Thin Places


The backstory:

Thin Places is a book by Jordan Kisner. The title comes from a notion in Celtic mythology that the distance between our world and the next is never more than three feet (i.e. just a little more than an arm's reach away). There are "thin places" where that distance shrinks and then vanishes, where you can glimpse some other world or way of being for a brief moment. Often, "thin places" are literal places, geographical locations that feel holy or otherworldly, but you could also imagine these kinds of thresholds popping up anywhere: in a hospital room, in a bar, in your apartment, in your relationship, in you. A thin place may also be a moment, a time when you were briefly suspended between a world/life that you knew and something totally new, different, awesome, frightening.

The prompt:

Describe a “thin place” or threshold you’ve encountered. It could be a location, an experience, a relationship, a period of time.

 My response, in 11's:

  1. I was FaceTiming with my girl this morning and suddenly I saw her as a grown-up, albeit she’s not quite 20 but I saw her right there on my screen as a woman, an adult crawling towards her future. She’s doing some hard work, facing challenges, uncertainties, fears and here I was in my office just watching, letting her be, letting her talk and sitting on my hands, grinding my teeth to not pop in with advice or platitudes. In the end I settled with, “You are doing some hard work. I am proud of you.”  

  2. No one warns you how hard it is to just let them be. I am a meddler, a fixer, a paver, an advice giver, you know, a mother. But. But. But. Mothering is shifting for me now. It’s not that anyone is demanding I let go, but it’s that I must. That is my job now. I see a thin space between where I was, where I am, and where I am heading. All of it came in a rush like some time lapse triptych that I took in with one fell swoop. 
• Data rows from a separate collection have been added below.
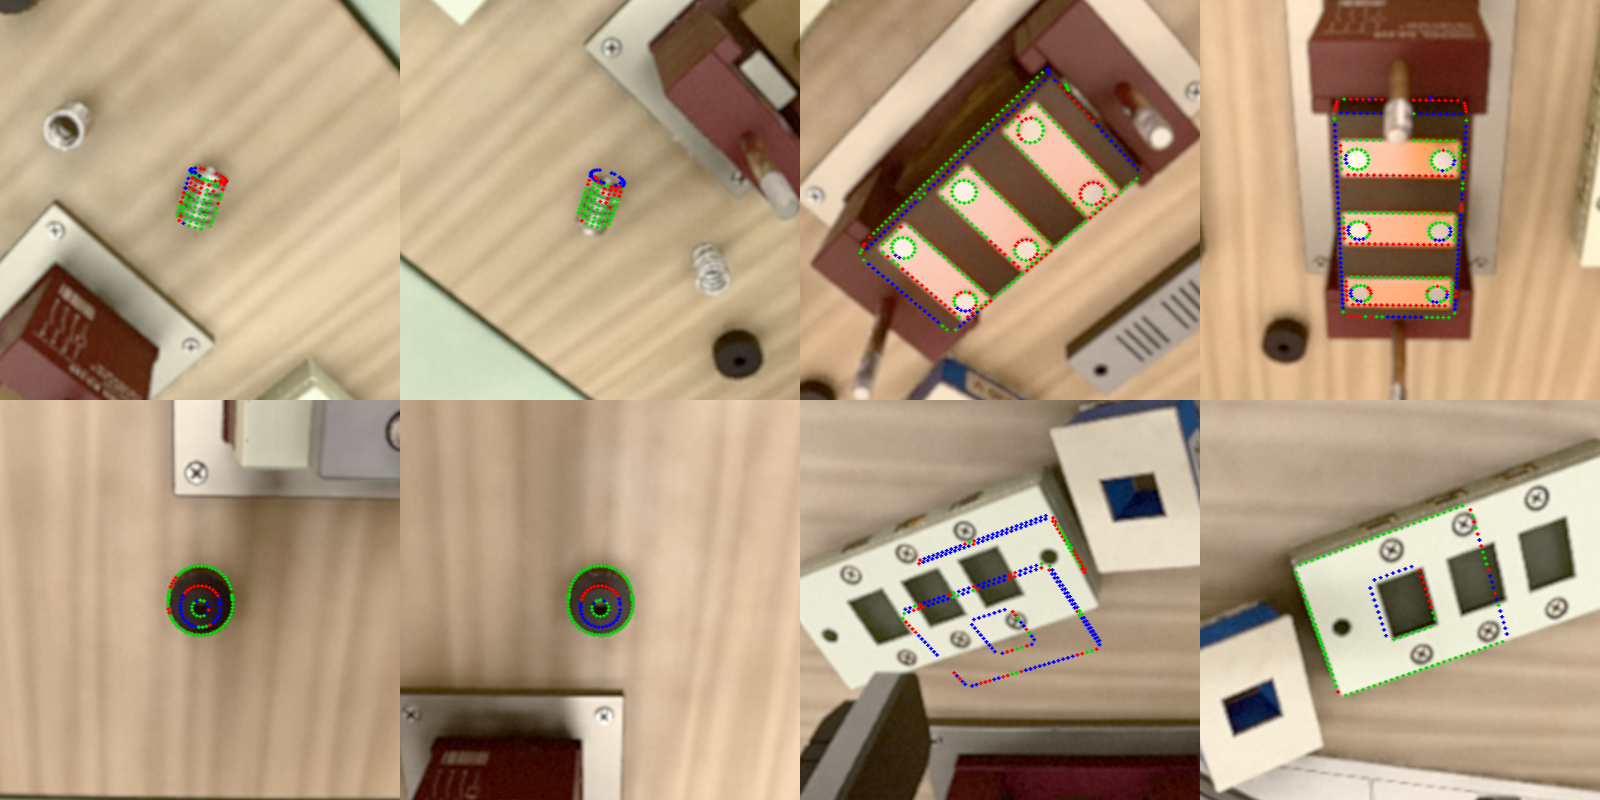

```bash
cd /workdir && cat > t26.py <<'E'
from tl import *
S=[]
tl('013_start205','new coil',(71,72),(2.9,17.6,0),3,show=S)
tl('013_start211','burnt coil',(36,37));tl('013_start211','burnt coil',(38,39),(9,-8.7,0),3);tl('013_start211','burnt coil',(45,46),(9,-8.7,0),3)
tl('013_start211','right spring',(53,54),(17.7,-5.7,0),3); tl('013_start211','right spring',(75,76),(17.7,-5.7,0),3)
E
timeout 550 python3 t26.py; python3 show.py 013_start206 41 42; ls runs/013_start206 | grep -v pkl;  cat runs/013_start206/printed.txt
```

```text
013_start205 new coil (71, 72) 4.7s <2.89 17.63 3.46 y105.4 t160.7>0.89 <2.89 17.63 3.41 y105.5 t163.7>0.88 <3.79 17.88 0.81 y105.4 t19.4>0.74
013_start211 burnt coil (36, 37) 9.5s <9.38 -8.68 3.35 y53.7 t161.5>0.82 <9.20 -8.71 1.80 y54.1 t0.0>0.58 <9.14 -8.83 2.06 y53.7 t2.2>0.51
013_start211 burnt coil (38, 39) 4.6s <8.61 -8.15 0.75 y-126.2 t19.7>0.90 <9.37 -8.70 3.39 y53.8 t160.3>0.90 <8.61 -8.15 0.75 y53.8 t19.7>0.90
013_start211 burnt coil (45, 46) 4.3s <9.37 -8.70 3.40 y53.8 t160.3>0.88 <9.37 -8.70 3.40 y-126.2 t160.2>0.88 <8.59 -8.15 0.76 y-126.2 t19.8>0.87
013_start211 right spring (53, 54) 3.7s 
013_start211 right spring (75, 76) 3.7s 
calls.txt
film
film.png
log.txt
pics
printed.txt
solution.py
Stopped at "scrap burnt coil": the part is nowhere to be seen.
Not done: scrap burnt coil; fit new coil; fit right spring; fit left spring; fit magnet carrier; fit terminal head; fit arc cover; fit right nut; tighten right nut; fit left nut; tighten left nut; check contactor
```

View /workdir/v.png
  3. Stay centered is what I kept thinking. Stay focused on now and don’t rush ahead. Practice. Practice letting go. Keep practicing being right where I am. Stay. Practice.

  4. Another thin space: the moment before I knew another black man was killed. Life was fine. But it wasn’t. It was still the world where Breonna Taylor died and George Floyed Died and Philando Castille died. It was still that world but it wasn’t a world where Daunte Wright was dead.

  5. And now Daunte is dead and Ma’Khia Bryant is dead and it is a new world yet again. Two lights are gone, shifting our space, a space I can’t figure out except that I can. Black lives are expendable. Black lives do not matter. That is our world. 

  6. I was a bit worried for my sister. She lives alone in St. Paul, not far from all the protest action that happened after George Floyd was killed. She got her dog out before the curfew set in. She lays low because she can. I know she gets that, but there are those who don’t, and that is another thin space, an opening I am not sure how to walk through because I don’t want to fight, especially with people I love. But this is my job, right? My call to action as a white person, to illuminate the thin space of privilege, to reveal what it is for those on the other side of it. 

  7. And still, I am learning to be quiet. I am listening and I am doubling down on my efforts to donate more money, seek out more protests, write letters and send emails to senators and public officials. That is what I can do. I am speaking up where it matters:  in my home, to my students, with people who are feeling threatened, to my friend whose children are black and she is fearful. I am with her and there for her and will show up knowing it’s not about me. Be quiet when it’s appropriate, be loud and advocate too. Both. And. Listen. Shout. Again, another thin space between.

  8. I read yesterday that if we stay open we are not shocked. If we stay awake to the present moment, we navigate with more ease between one moment to the next no matter how mundane or profound. And that space between mundane and profound is quite thin.  

  9. So if this tracks, aren’t we always navigating these tiny portals between one life and another? Between the past and the future? Between a person you thought you knew and now don’t really recognize? The space between a moment of forgetting and remembering? Of retracing in order to step forward into the unknown? 

  10. I often think of my husband, in the moment before he must deliver life-altering news. How does he hold that space? Does his heart race? Does his stomach churn? Does he focus on the science, the words? How can he convey empathy through a mask?

  11.  I am familiar with the wild shift. I am familiar, not with being the one giving the news, but getting it, either through the obvious state of my body or a monotone comment, “There is no heartbeat.” I want to say I have done it countless times, but I can count and the number is 7. Each baby I lost was a thin space, one filled with life and hope against hope and possibility and then crushing, bruising, inescapable loss, death, hopelessness.  The ride up the hill of joy to plummet down to pain and loss. The space between was razor thin. I felt each moment for what it was and I see now, that always, that is all I can ever do. Those tiny moments before and during and after, training me for life.